Все это прекрасно, и, дай Бог, чтобы все мусульмане следовали этим прекрасным заветам. Очень хочу поверить именно в такую перспективу. Тем более, что те мусульмане, с которыми много раз встречался и встречаюсь, в подавляющем большинстве - нормальные, добрые, очень хорошие люди.
Что такое исламский «мiр»
«Умеренные» и «традиционные» авторитеты твердят и твердят нам, что все бесчеловечные зверства творят не «подлинные» мусульмане, а террористы и экстремисты, составляющие всего лишь малюсенькое меньшинство в мусульманском мире. Но как тогда относиться к тому, что очень значительная часть мусульман по всему миру, включая тех, кто живет в Лондоне, Амстердаме или Гамбурге, была вне себя от радости, когда Нью-Йорк и Вашингтон подверглись атаке? Тому есть неопровержимые доказательства и даже нет необходимости их здесь приводить. Как относиться к тому, что 80 процентов палестинских арабов аплодируют «шахидам»-смертникам, а миллионы других арабских и неарабских мусульман не считают их террористами и, наоборот, превозносят за «мученичество»? Если «ислам - религия мира», то значит ли это, что все эти десятки и даже сотни миллионов «правоверных» - еретики и богоотступники с точки зрения ислама? Не слишком ли много еретиков? Однако ни один исламский богослов из числа глаголящих о «религии мира» не признает существования «проблемы еретичества» в более-менее значимых масштабах. Наоборот, все они, повторю, утверждают, что речь идет едва ли не о кучке отщепенцев.
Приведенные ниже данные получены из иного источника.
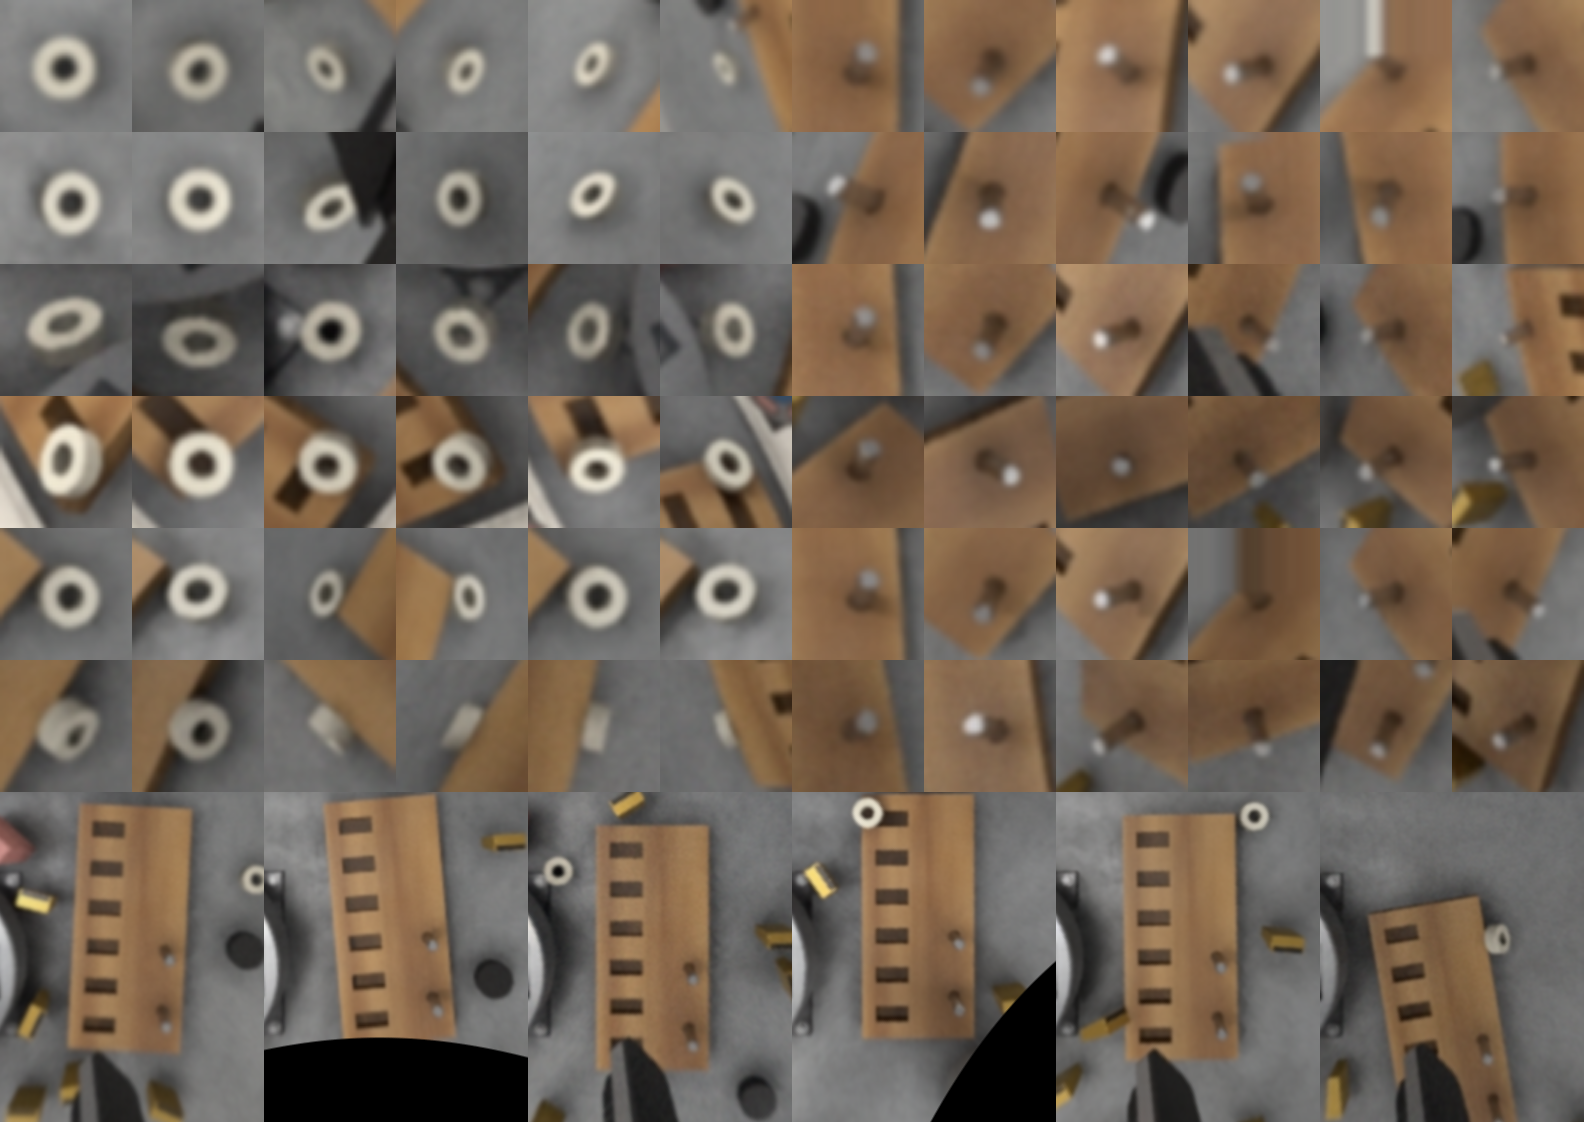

А может быть, все-таки следует разобраться, что на самом деле имеется в виду, когда с пафосом провозглашается: «Ислам - это религия мира и само слово «ислам» означает «мир». И тогда выясняется, что «мир» в данном случае это то же самое, что «мiр» в заголовке великого романа Льва Толстого. То есть «мир» не в смысле отсутствия войны, а в смысле «общество», «миропорядок», «мироустройство». А вот о том, как, согласно исламским канонам, устроен этот «мир» и тем более о том, как он должен быть устроен, «умеренные» исламские авторитеты предпочитают немусульманам подробно не рассказывать.
Итак, согласно исламским представлениям, обитаемая вселенная разделена на две части. Первая: владения ислама (дар аль-ислам), где действуют законы шариата. Вторая: поле битвы (дар аль-харб), где ислам не имеет власти. Самое важное здесь то, что неподвластная законам шариата (шариат — свод обращенных к людям предписаний, установленных Аллахом и переданных им через пророка. - Прим. ред.) часть планеты изначально провозглашается «полем битвы»: шариат является ключевым для исламского общества, и там, где его законы не действуют, там всегда идет битва, то есть две части мира всегда противостоят друг другу. Понятно, что если идет битва, то в ней надо стремиться к победе. Что такое победа в данном случае? Для того чтобы понять это, достаточно лишь одной цитаты из Корана: «Скажи, о Пророк, тем, кто не веровали, что если они отвергнутся от своих прошлых грехов, то простится им. Но если они вернутся к своим грехам, то они получат тот же урок, какой получили прежде люди, поступавшие как они. Тогда воюй с ними, преследуй их до конца, пока вера в Аллаха не будет исповедоваться повсюду!» (8:39-40). Ну, и для полноты картины следует продолжить обычно нецитируемую часть айята 257 суры 2 – той, где говорится, что «Нет принуждения в религии»: «Уже ясно отличился прямой путь от заблуждения». То есть, «прямой путь» уже настолько ясен, что увидеть его можно и без принуждения. Если же все-таки кто-то его так и не увидел, то тогда пусть не жалуется: «А когда вы встретите тех, которые не уверовали, то — удар мечом по шее; а когда произведете великое избиение их, то укрепляйте узы их». (47:4).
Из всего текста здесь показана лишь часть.